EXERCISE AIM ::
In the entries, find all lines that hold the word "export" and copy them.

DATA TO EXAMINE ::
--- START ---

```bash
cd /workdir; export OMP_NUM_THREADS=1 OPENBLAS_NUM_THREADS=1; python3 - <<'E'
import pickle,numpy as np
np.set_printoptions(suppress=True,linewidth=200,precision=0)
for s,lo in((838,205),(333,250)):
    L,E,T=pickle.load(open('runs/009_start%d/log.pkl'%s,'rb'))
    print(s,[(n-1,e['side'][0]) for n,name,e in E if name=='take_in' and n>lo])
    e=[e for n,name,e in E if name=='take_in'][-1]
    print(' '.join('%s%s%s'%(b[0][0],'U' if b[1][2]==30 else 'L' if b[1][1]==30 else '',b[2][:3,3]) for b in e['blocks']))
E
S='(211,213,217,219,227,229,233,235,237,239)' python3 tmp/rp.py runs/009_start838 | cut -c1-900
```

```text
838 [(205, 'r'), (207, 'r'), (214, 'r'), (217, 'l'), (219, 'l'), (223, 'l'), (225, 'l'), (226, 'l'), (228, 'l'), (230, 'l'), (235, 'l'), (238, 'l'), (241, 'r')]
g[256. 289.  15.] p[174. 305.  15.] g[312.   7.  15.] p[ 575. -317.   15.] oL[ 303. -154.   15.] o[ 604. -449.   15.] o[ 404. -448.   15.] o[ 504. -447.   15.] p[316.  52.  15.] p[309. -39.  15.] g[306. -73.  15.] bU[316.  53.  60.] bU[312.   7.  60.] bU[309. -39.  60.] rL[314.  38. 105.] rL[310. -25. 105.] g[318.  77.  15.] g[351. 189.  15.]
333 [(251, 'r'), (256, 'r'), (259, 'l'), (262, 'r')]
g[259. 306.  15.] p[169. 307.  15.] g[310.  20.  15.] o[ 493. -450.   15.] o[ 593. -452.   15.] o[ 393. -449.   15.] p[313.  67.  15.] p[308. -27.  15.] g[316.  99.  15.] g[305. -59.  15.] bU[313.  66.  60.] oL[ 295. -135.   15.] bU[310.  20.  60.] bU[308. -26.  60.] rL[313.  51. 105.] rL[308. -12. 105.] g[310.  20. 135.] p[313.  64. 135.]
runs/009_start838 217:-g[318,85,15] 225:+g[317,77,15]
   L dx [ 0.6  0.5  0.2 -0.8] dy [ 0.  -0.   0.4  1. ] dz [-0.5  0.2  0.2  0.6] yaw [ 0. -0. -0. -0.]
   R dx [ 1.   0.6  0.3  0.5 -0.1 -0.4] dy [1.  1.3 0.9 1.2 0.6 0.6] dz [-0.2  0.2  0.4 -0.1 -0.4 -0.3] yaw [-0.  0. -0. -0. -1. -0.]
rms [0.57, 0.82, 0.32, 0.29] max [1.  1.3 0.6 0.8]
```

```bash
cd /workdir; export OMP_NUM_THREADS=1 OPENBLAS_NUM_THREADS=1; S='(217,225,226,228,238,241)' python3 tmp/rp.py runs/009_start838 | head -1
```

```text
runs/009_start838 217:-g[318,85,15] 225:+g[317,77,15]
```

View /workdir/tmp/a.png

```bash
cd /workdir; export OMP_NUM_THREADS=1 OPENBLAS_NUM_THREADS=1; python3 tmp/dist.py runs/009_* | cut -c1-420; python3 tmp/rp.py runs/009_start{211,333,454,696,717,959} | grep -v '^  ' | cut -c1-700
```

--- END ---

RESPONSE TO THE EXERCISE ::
cd /workdir; export OMP_NUM_THREADS=1 OPENBLAS_NUM_THREADS=1; python3 - <<'E'
cd /workdir; export OMP_NUM_THREADS=1 OPENBLAS_NUM_THREADS=1; S='(217,225,226,228,238,241)' python3 tmp/rp.py runs/009_start838 | head -1
cd /workdir; export OMP_NUM_THREADS=1 OPENBLAS_NUM_THREADS=1; python3 tmp/dist.py runs/009_* | cut -c1-420; python3 tmp/rp.py runs/009_start{211,333,454,696,717,959} | grep -v '^  ' | cut -c1-700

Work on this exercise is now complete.